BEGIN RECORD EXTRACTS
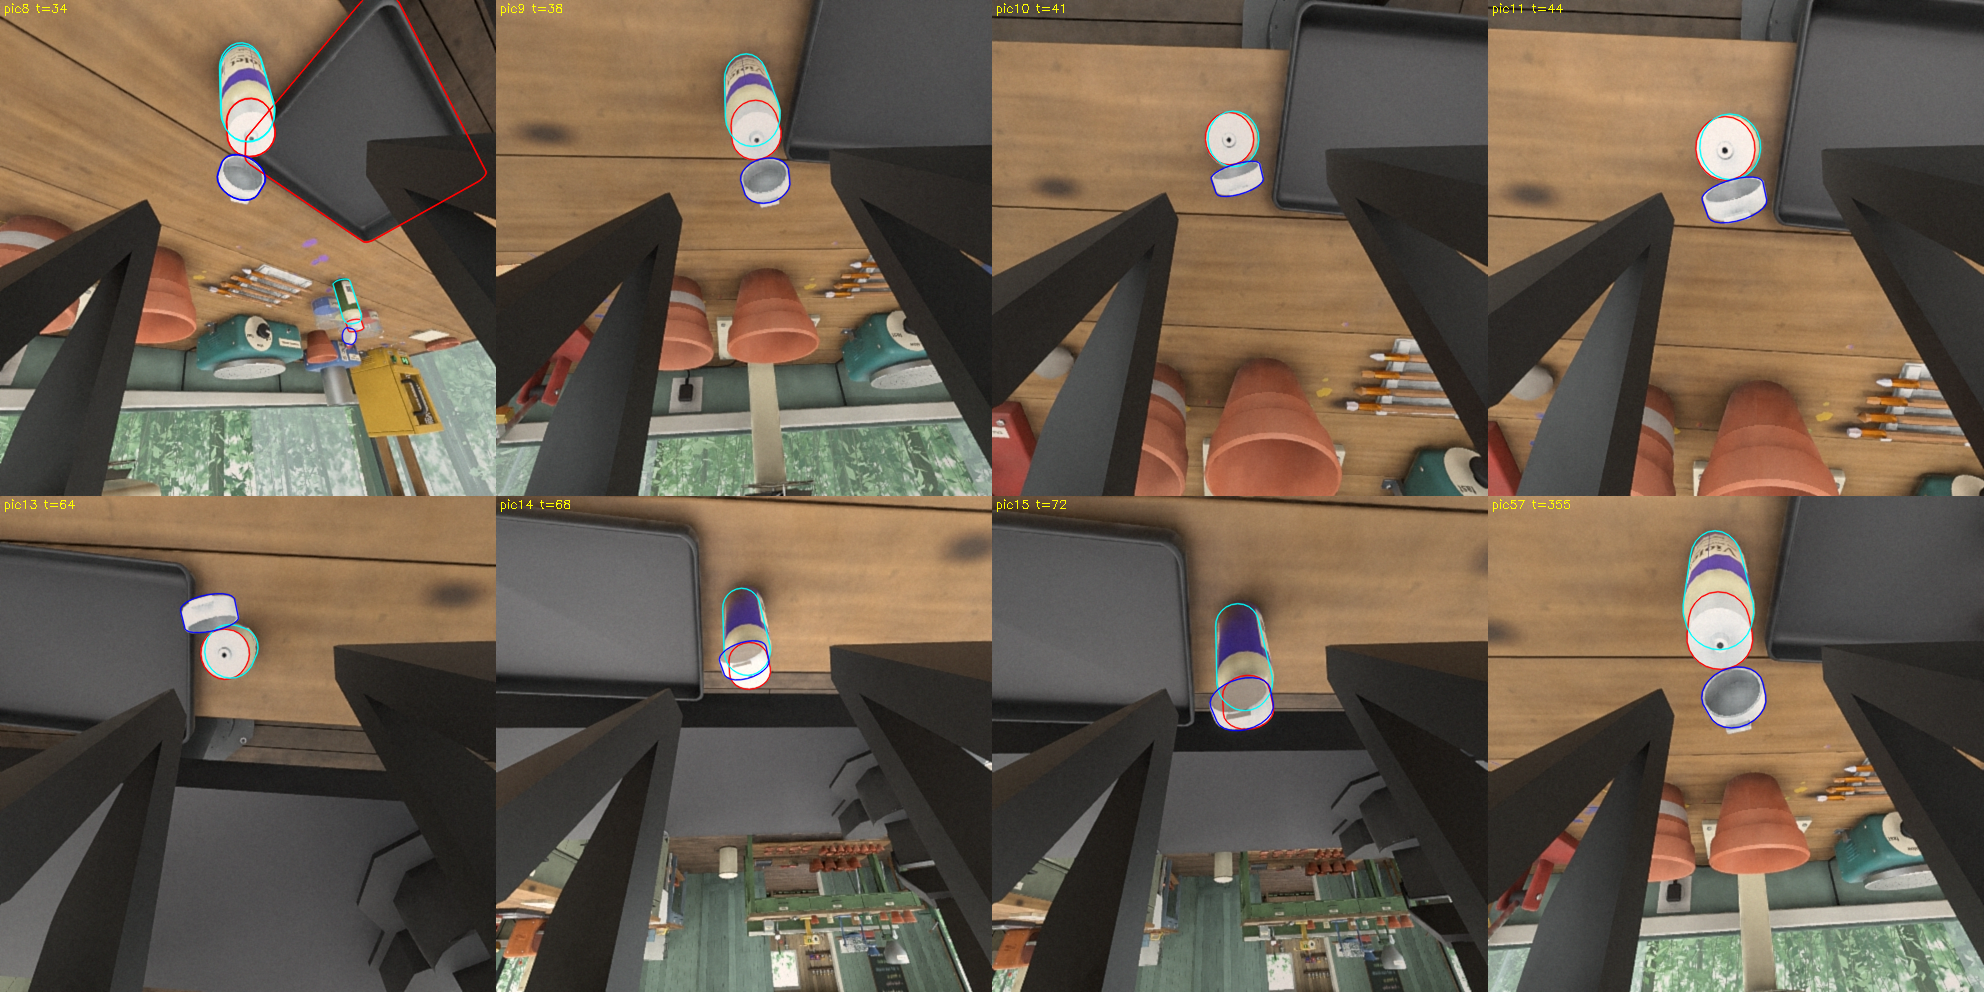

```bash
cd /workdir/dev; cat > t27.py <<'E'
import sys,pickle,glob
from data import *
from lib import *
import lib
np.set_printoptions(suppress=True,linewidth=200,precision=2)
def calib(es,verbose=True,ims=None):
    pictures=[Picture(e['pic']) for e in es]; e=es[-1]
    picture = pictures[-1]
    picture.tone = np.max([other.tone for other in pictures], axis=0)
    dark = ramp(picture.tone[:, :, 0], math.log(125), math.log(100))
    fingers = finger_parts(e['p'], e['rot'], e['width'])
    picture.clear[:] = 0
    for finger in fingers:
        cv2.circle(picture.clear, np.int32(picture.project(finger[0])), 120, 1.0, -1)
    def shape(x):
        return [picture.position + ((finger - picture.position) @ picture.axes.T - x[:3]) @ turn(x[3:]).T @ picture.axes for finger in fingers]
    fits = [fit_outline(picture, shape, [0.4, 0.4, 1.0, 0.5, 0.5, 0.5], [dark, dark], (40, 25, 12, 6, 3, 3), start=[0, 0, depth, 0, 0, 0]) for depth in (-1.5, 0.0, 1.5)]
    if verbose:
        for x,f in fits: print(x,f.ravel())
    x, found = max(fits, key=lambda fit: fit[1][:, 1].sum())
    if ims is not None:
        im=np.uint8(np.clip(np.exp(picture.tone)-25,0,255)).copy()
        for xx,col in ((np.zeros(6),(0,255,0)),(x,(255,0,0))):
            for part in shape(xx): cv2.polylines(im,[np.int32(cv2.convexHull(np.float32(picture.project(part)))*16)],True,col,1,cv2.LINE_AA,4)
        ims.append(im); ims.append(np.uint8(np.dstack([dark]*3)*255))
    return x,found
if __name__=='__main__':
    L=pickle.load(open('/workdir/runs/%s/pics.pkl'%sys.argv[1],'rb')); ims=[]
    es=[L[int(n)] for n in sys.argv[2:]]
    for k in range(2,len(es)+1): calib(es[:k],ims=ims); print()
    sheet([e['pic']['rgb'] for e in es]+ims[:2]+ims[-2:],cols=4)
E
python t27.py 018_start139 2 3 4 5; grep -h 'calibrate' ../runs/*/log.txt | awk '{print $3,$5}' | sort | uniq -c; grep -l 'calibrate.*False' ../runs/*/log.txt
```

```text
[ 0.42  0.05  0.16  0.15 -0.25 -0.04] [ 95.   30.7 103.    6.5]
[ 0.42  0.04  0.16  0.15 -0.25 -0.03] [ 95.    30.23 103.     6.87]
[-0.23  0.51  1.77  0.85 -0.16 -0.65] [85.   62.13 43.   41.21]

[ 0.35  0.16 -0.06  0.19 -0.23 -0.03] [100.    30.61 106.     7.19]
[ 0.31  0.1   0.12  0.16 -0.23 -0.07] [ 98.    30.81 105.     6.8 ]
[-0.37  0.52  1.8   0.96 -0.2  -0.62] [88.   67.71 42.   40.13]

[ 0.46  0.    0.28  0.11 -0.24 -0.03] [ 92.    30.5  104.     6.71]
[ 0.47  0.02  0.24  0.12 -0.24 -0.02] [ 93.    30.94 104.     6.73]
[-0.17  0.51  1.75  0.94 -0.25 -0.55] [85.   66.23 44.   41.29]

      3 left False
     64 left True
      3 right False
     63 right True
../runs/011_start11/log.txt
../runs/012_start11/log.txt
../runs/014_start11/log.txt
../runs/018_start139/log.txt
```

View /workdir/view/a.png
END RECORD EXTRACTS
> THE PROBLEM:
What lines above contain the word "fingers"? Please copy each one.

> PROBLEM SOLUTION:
    fingers = finger_parts(e['p'], e['rot'], e['width'])
    for finger in fingers:
        return [picture.position + ((finger - picture.position) @ picture.axes.T - x[:3]) @ turn(x[3:]).T @ picture.axes for finger in fingers]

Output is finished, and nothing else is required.